We provide a cross-platform network communication library to our customers, implementing secure application level tunnelling (and more) for use primarily in IoT scenarios. The library is implemented in C++. For discovering local devices, we have used a custom mDNS implementation based on raw BSD sockets - with the iOS 14.5 restrictions this is apparently no longer possible and we are looking for alternative options.

However, we cannot find a non-deprecated way to obtain the local UDP IP address and port number of discovered services. The NSNetService API is deprecated and the NWBrowser API only gives you the service names for use with NWConnection (the latter is not applicable due to the cross-platform implementation of our proprietary protocol).

Are there any (clean) way to obtain a local service's IP address and port number for use with lower level implementations like ours? Or do we have to resort to a hack where we stuff the normal A and AAAA record contents + port number into TXT records that apparently are ok to retrieve with NWBrowser?

Thanks for clarifying!

Ulrik, Nabto

For discovering local devices, we have used a custom mDNS implementation based on raw BSD sockets - with the iOS 14.5 restrictions this is apparently no longer possible

That’s not true. The only change in this space in iOS 14.5 is that we now enforce local network privacy for BSD Sockets clients. If you follow the local network privacy rules (see the Local Network Privacy FAQ) your existing code should continue to work just fine.

Having said that, we strongly discourage folks from using their own DNS resolver (mDNS, but also uDNS) on our platforms. The built-in resolver does stuff that’s simply not possible to replicate in third-party code.

However, we cannot find a non-deprecated way to obtain the local UDP IP address and port number of discovered services.

Before I go further I want to be clear that you should not be resolving to an IP address, because there’s no guarantee that DNS resolution will yield a single IP address. We recommend, instead, that you resolve to a DNS name and port, and then pass the DNS name to a system API that implements connect by name (like NWConnection).

If you insist on working with IP addresses then you take on the burden of implementing Happy Eyeballs, which is not fun (especially with UDP).

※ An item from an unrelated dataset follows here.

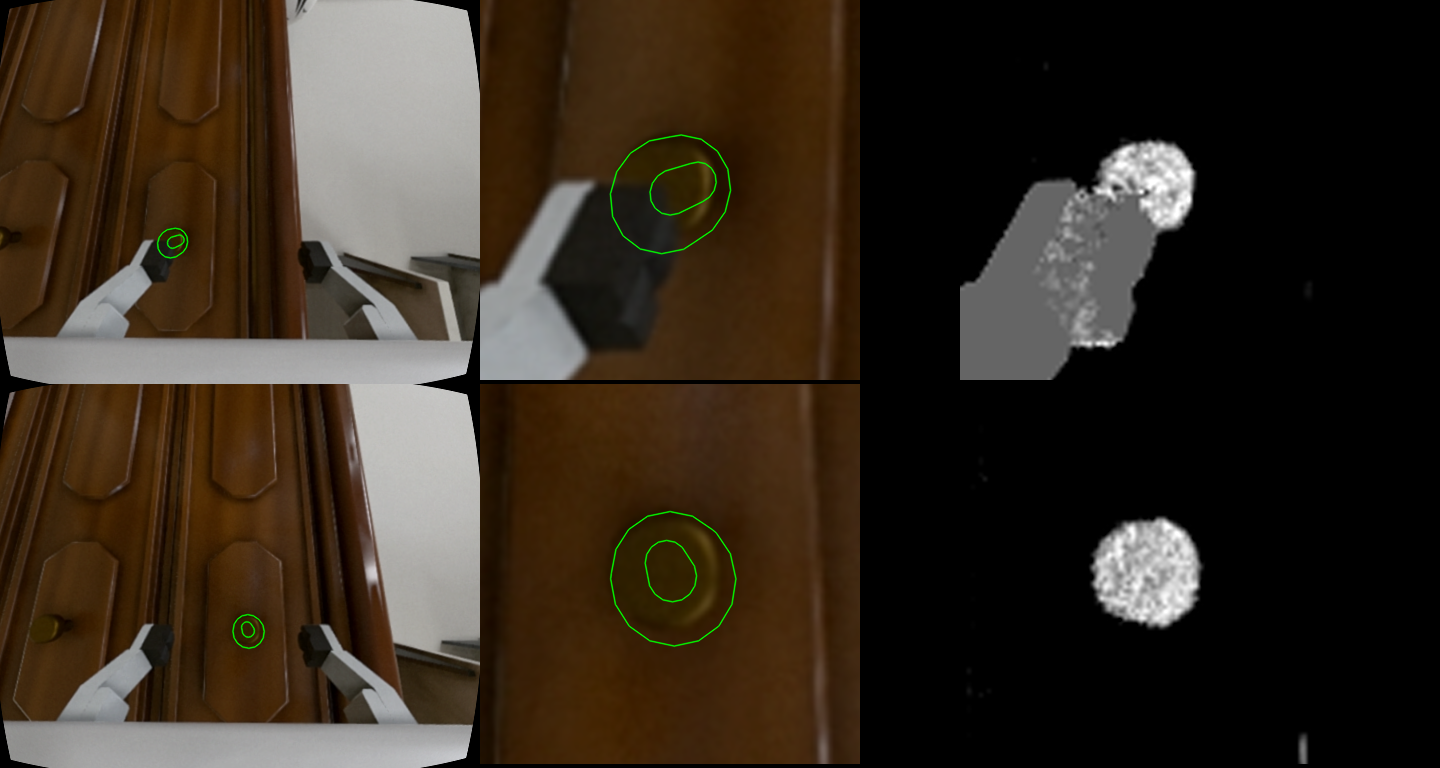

Coming back to your question about resolving a service, this is a known hole in the Network framework story right now (r. 73266838). There are two ways to get around this:

  • Continue to use NSNetService — While this is deprecated, it’s unlikely to be going away any time soon (and I’m hopeful we’ll ship a fix for 73266838 long before that happens).

    See this post for an example of how to do this.

  • Drop down to <dns_sd.h> — This API is a lot less nice than our higher-level APIs but, given that you’re currently working with BSD Sockets in C++, I doubt that’ll phase you (-:

    See the DNSSDObjects sample code for an example of how to use this.

Share and Enjoy

Quinn “The Eskimo!” @ Developer Technical Support @ Apple
let myEmail = "eskimo" + "1" + "@" + "apple.com"

For discovering local devices, we have used a custom mDNS implementation based on raw BSD sockets - with the iOS 14.5 restrictions this is apparently no longer possible

That’s not true. The only change in this space in iOS 14.5 is that we now enforce local network privacy for BSD Sockets clients. If you follow the local network privacy rules (see the Local Network Privacy FAQ) your existing code should continue to work just fine.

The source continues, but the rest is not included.